The downturn marked a dark time for those with a toe in the market and sparked anxiety, especially among new investors, who had been riding high on continued market rallies over recent years.
However, it’s important to remember that this is not the first — and won’t be the last — market dip, and it can be good opportunity to get your investment strategy in check.
CNBC Make It spoke to financial experts to get their best advice on managing your investments amid the coronavirus downturn and beyond.
Coronavirus in context
“While some epidemics did spark a market correction — which is what we are witnessing now — their impacts tended to be relatively short lived, with drawdowns lasting less than two months. The HIV/AIDS pandemic in 1981 was the exception with 5.1 months of market impact,” Lim told CNBC Make It.
Steve Brice, chief investment strategist at Standard Chartered Private Bank, was more neutral, noting that many markets have already priced in a recession. However, he added that could provide investors an “opportunity to add exposure rather than panic and sell.”
What to do with your money
When looking for money-making opportunities in uncertain times, Brice said it’s vital to remember the core investing strategies: go gradual and diversify.

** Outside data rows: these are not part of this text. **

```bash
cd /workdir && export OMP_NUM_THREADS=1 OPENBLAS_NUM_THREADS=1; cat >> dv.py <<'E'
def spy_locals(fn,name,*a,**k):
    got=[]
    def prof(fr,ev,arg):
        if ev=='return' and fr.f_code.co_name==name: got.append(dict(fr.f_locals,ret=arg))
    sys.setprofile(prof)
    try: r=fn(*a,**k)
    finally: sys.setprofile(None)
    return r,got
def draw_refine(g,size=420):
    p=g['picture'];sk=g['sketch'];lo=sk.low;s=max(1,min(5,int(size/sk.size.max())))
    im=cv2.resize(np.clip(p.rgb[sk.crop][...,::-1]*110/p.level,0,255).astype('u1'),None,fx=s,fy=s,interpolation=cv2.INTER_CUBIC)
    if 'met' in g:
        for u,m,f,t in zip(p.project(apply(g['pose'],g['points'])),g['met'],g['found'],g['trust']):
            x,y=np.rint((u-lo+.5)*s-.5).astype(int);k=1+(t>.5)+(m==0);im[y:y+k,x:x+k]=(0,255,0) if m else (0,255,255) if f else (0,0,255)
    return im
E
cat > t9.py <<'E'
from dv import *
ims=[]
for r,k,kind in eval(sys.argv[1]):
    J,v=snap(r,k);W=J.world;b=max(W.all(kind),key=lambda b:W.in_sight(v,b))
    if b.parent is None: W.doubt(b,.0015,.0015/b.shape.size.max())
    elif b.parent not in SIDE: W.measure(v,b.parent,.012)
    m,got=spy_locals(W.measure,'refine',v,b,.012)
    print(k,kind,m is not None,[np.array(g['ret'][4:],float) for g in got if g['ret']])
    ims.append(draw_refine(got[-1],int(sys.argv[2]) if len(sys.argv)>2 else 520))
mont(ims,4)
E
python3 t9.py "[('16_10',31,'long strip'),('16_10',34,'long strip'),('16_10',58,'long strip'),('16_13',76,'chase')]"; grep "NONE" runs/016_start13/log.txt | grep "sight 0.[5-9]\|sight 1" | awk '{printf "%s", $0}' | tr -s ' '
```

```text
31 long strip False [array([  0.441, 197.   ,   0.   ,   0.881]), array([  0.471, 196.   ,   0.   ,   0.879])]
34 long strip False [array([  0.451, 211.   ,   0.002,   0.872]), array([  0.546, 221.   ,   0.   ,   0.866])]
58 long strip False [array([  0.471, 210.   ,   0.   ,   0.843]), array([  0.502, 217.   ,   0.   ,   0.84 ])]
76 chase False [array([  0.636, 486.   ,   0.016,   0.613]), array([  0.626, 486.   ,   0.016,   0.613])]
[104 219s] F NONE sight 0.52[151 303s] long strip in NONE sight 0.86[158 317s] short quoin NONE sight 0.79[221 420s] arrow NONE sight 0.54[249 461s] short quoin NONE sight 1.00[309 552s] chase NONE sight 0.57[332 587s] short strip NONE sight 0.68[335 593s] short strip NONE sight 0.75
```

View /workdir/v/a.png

“Market volatility is something that investors should be prepared for, despite the recent volatility being quite extreme,” he said. “Start small and ensure (you) are diversified across major asset classes (equities, bonds, cash and gold) and major regions/sectors.”
Lorna Tan, head of financial planning literacy at Singapore’s multinational bank DBS, agreed that periods of volatility can be a good time to enter the stock market and gauge your risk tolerance.
However, she added that it’s not for the fainthearted and recommended following four key pillars.
1. Invest for the long-term — Make sure you have three-to-six months’ salary saved in cash for a rainy day, because any money you invest in the market should be locked away for long-term goals.
2. Contribute gradually — Invest a fixed sum regularly into the same investment product over a long-term period. This allows you to buy more units when the cost is low, and less when the price is high. It’s a strategy known as dollar-cost averaging.
3. Take advantage of compound interest — Time in the market is more important than timing the market. Earn interest on the interest you receive by sticking to a disciplined investing plan.
4. Diversify, diversify, diversify — Consider low-cost, passively-managed index funds or exchange traded funds (ETFs), which give you exposure to a broad range of stocks.
Lim noted the current market dip can provide an especially good opportunity for young investors who have a long timeline to play with. According to StashAway’s Insights 2020 report, people who invested consistently during corrections and when markets broke performed even better than those who withdrew during corrections and did nothing during break-even periods.
Meanwhile, those who already have a stake in the market should hold tight, according to Dhruv Arora, CEO of digital wealth manager Syfe.
“Times like these stress test not just the market, but individuals too … Try not to be swayed by your emotions. Unless you have an immediate need for cash, do not sell your assets out of panic,” he advised.
While financial experts expect the downturn to continue in the near term, most agreed that markets will recover over the next few months.
“History has shown that the markets bounce back time and time again,” said Tan from DBS.
Lim agreed, noting that the underlying economic indicators in the U.S. and China are strong, and recent events are likely to “delay but not derail” that growth.
China, in particular, has shown positive signs of recovery, having recorded a drop-off in new virus cases over recent days, he continued. Meanwhile governments elsewhere, including in the U.S., have implemented proactive fiscal measures to support their economies.